Anyone knows this?
A looped tree is a weighted, directed graph built from a binary tree by adding an edge from every leaf back to the root. Every edge has a non-negative weight.
- How much time would Dijkstra’s algorithm require to compute the shortest path between two vertices u and v in a looped tree with n nodes?
- Describe and analyze a faster algorithm.
How much time would Dijkstra’s algorithm require to compute the shortest path between two vertices u and v in a looped tree with n nodes?
It will take O(VlogV) time (worst case analysis).
Note that there is a single simple path for each pair of nodes (u,v) that connects u to v. If this path for some reason contains a very heavy weighted edge, Dijksta's algorithm is going to keep postponing taking this edge, and will fail to discover the correct route until it will, which will make the algorithm have to discover most of the vertices in the looped tree, making the complexity O(VlogV) (Note that E is in O(V) for this graph).

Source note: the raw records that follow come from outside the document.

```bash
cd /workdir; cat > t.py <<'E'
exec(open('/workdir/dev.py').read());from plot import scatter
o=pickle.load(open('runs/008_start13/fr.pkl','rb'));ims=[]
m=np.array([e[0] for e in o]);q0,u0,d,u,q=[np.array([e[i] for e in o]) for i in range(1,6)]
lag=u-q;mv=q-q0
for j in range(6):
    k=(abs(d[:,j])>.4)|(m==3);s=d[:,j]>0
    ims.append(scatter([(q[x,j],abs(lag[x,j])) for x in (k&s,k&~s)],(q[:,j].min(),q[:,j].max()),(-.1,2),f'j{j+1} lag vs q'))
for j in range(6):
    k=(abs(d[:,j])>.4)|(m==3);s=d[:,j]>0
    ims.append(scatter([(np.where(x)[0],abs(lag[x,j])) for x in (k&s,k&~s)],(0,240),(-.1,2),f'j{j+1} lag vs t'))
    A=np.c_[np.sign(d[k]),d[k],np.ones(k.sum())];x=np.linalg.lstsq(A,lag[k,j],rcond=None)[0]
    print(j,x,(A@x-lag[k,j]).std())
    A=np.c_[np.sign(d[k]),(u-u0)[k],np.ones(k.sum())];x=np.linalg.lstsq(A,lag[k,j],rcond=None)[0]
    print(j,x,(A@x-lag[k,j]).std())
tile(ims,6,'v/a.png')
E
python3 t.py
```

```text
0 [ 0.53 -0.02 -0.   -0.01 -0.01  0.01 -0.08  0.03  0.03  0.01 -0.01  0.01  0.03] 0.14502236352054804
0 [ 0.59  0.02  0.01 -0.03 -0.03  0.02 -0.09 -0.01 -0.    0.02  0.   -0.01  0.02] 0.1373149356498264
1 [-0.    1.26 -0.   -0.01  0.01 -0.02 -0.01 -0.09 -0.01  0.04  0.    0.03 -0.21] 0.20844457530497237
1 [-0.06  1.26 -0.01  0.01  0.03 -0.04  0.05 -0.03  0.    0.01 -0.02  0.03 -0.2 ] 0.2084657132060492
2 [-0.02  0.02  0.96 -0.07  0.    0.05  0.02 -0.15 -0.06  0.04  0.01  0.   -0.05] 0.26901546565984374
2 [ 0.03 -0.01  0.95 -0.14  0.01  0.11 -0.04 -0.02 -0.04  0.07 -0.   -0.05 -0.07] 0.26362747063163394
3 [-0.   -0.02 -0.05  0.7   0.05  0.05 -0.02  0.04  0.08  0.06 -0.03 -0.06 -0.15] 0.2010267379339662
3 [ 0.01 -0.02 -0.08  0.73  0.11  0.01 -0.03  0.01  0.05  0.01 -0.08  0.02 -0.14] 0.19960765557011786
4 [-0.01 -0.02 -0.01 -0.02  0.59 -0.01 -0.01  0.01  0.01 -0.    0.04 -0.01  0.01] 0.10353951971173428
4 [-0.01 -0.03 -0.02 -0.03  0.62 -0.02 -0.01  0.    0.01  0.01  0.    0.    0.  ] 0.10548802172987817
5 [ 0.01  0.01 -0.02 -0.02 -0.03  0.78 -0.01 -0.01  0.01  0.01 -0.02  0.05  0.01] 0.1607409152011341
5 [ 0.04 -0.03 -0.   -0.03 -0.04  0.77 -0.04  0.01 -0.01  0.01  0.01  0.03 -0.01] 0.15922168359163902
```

Describe and analyze a faster algorithm.
Since there is a single simple path, you just need to find it.
It can be easily done by finding the lowest common ancestor in the tree (without loops), and then finding a route to this ancestor from u.
Complexity of this algorithm is O(h) - where h is the height of the graph.
I think the answer by amit is wrong.
In Describing and analyze a faster algorithm.
you can't find the cheapest route from vertex u to this ancestor in O(h), therefore, this algorithm is not O(h). For 2 reasons, if internal nodes only have parent to child directed edge, we need to look down from u to find the cheapest route to common ancestor (or the root), and I am not aware of an algorithm that can do that. Second reason, if there are parent->child and child->parent edges, then the path from source vertex to lowest common ancestor vertex can be through any of the 3 adjacent vertex of any internal tree nodes( vertex) or 1 adjacent vertex(root) of any leaf node vertex, thus we can't do it in O(h).
Based on my understanding of the problem, child->parent edge is not in the definition of looped-tree graph. Therefore, the only we is to go down the tree and come back at the top and from root to target is a simple single path. Therefore, we reduce the problem to finding the cheapest route from u to root, thereby reduce the complexity.
Further, if target is a direct descendant of source, we will stop the during finding the cheapest route to root. if source is the root, the problem is trivial since the route is the simple single path from root to target by going down the subtrees of target.